When the day has gone, the night will go as well.
There is a rolling rhythm to endlessness.
Everything will end someday. You won’t be there with luck.
The journey to safety has killed more than you believe.


In what initially appears to be a string of non sequiturs, “Song for Picnic Ants” offers a fascinating look at relationships among knowledge, understanding, and belief. The irreverent tone (“Put that in your bosom and inflate it”) further skillfully disrupts the already shaky ground of what we think we know, supplanting it instead with unanswered questions and the uncomfortable wisdom of reckoning. The last line, especially, pierced me. --Melissa Studdard

Second Place

Fragile

by Kendall Witherspoon
The Waters

After making love, she whispered
in my ear the start of his name.
We both ignored it, like it was
a mediocre glass of red wine, or
a fly on the bedroom window.

I thought it didn’t bother me,
together five years, almost,
but our life still fragile as a tomato
plant rushed to the April garden.
Later planting purple lettuce,

both of us tried to erase the slip
with the soil and sun we loved.
I had to, in my smart ass way,
ask if she knew I was not him.
She came to me, squatted

in the row, held my weak hand
and said I love you, and only
you. You believe that, right?
And I know she said you, but
I heard his name three times.


Operating within a beautiful economy of language, “Fragile” says so much and employs such fitting, easy-to-digest similes. By leaving out extended context, the poet creates an especially powerful last stanza that primes the reader to not want to believe the lover. This makes the last line, regardless of what is actually in the lover’s heart, ring like an incantation to truth. --Melissa Studdard

Third Place

Good Friday, St. Peter’s Anglican, The East Bronx

by Christine Potter
The Waters

I remember a white blink of lightning through blue and gold
Victorian stained glass as we sang The Passion, a stuttering

roll of thunder and the choir loft humid as the inside of a tulip.
For five minutes a crazy gush of rain. Ten minutes later, sun.

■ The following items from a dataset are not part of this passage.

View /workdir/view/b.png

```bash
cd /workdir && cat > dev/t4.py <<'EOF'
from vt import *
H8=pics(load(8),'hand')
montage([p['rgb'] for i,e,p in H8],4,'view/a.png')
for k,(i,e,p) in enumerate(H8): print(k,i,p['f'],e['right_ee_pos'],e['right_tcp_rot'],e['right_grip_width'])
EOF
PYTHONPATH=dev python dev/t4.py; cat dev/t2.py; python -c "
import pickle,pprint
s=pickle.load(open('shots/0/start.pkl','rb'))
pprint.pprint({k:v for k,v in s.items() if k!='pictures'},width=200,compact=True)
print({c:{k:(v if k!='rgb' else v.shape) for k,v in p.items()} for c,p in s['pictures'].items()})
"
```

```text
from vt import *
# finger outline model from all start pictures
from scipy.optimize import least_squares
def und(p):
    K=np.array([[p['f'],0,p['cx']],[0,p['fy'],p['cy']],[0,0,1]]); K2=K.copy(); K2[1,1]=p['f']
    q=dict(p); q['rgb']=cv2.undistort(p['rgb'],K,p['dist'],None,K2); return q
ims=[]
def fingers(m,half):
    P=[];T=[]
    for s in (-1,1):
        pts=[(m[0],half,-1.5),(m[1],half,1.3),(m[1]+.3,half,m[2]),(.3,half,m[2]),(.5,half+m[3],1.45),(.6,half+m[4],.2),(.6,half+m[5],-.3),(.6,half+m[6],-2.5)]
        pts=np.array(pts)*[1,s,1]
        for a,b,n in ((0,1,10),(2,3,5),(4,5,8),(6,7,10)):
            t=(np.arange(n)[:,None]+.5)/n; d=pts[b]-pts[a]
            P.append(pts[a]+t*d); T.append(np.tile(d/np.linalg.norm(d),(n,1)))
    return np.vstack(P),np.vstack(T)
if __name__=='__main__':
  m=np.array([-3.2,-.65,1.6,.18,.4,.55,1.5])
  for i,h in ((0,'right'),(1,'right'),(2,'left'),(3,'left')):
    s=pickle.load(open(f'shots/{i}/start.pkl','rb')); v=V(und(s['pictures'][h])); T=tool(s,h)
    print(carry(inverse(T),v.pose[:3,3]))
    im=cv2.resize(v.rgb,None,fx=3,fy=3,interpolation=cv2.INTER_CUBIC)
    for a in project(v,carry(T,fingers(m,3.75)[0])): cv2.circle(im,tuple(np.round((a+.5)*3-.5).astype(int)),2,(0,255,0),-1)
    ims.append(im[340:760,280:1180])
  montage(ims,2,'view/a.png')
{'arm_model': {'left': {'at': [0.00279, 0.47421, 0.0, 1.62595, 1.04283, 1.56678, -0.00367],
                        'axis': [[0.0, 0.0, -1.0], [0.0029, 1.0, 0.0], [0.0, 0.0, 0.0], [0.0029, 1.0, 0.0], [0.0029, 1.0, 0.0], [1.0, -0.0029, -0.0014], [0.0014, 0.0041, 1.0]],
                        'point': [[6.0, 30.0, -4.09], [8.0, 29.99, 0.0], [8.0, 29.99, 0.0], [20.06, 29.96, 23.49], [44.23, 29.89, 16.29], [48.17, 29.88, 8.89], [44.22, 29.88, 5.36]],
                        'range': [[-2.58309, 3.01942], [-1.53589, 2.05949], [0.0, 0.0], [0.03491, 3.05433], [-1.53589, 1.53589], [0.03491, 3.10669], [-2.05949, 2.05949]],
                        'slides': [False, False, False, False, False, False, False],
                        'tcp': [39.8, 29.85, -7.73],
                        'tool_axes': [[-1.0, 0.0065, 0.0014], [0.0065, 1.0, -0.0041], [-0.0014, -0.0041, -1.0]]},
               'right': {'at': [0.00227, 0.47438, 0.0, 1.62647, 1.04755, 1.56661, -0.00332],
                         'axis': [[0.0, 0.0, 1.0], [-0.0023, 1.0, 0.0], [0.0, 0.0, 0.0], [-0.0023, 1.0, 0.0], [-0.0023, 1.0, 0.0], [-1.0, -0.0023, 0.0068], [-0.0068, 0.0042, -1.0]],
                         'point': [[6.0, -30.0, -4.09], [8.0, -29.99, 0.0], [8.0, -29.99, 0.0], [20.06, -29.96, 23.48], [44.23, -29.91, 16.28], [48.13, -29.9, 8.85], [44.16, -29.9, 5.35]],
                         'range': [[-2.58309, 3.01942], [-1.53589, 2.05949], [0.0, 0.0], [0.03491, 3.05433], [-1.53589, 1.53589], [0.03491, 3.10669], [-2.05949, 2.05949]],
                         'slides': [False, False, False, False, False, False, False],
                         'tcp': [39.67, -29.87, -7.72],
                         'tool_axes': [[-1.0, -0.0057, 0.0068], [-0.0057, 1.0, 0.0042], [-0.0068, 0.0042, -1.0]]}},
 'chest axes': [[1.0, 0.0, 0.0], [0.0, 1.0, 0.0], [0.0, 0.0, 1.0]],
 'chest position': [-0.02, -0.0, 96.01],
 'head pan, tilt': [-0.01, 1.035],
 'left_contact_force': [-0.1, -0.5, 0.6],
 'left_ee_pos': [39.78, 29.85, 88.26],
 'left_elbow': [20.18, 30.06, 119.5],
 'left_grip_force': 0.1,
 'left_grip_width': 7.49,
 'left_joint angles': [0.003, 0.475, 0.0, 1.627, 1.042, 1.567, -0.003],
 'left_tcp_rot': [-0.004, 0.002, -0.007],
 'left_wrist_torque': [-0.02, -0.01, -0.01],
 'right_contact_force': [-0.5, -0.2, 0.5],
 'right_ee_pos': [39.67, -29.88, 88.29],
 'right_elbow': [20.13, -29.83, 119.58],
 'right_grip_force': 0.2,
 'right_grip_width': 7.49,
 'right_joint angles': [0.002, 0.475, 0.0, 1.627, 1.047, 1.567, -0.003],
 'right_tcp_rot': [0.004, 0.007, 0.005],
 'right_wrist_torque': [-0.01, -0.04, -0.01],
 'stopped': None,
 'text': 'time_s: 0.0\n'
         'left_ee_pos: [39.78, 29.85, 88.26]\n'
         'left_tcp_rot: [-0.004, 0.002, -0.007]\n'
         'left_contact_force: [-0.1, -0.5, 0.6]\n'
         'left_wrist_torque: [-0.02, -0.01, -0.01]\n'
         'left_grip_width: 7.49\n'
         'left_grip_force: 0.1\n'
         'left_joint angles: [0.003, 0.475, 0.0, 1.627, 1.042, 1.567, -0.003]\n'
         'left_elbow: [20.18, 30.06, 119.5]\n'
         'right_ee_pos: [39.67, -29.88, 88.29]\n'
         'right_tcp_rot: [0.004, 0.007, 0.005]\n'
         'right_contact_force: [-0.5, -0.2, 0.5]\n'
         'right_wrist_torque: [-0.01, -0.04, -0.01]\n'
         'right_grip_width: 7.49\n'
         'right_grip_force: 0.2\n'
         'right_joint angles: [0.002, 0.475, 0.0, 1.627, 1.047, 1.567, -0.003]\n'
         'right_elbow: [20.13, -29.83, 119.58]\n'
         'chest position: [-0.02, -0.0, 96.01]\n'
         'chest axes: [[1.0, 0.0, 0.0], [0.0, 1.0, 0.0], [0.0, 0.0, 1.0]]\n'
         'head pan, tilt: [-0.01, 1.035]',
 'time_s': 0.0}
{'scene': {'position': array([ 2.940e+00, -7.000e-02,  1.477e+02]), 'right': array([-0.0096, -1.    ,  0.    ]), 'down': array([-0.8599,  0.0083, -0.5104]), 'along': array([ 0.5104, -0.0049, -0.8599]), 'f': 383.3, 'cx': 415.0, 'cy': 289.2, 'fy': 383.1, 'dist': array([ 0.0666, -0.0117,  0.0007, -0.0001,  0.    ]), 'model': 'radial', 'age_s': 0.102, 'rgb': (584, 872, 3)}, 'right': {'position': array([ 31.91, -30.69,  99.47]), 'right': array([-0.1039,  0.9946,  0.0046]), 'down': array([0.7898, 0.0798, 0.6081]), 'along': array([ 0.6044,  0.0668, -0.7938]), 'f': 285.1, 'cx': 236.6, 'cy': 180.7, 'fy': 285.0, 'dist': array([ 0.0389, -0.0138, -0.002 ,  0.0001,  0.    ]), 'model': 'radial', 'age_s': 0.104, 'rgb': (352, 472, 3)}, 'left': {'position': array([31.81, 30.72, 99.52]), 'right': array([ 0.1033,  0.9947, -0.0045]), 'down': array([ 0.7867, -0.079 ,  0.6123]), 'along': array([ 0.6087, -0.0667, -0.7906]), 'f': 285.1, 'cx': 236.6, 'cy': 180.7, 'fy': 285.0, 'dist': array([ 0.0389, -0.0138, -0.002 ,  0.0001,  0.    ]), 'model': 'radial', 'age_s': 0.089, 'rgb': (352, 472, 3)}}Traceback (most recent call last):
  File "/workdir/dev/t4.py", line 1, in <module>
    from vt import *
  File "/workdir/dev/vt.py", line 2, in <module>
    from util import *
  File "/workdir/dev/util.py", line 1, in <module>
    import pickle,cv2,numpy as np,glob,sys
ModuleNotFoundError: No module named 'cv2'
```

When we went outside, the air was a dank sweater and our
cars berry-bright, water-spangled, a little silly. Traffic flashed

and beeped around Westchester Square. Steam rose in skinny
fingers from the sidewalk and the cemetery beside the church

vibrated, much too green for belief. The sky still complained
somewhere out over Long Island Sound and the little white

chicken who’d survived somebody’s secret graveside Santeria
rite kicked at the grass, pulling worms from the soft, wet earth.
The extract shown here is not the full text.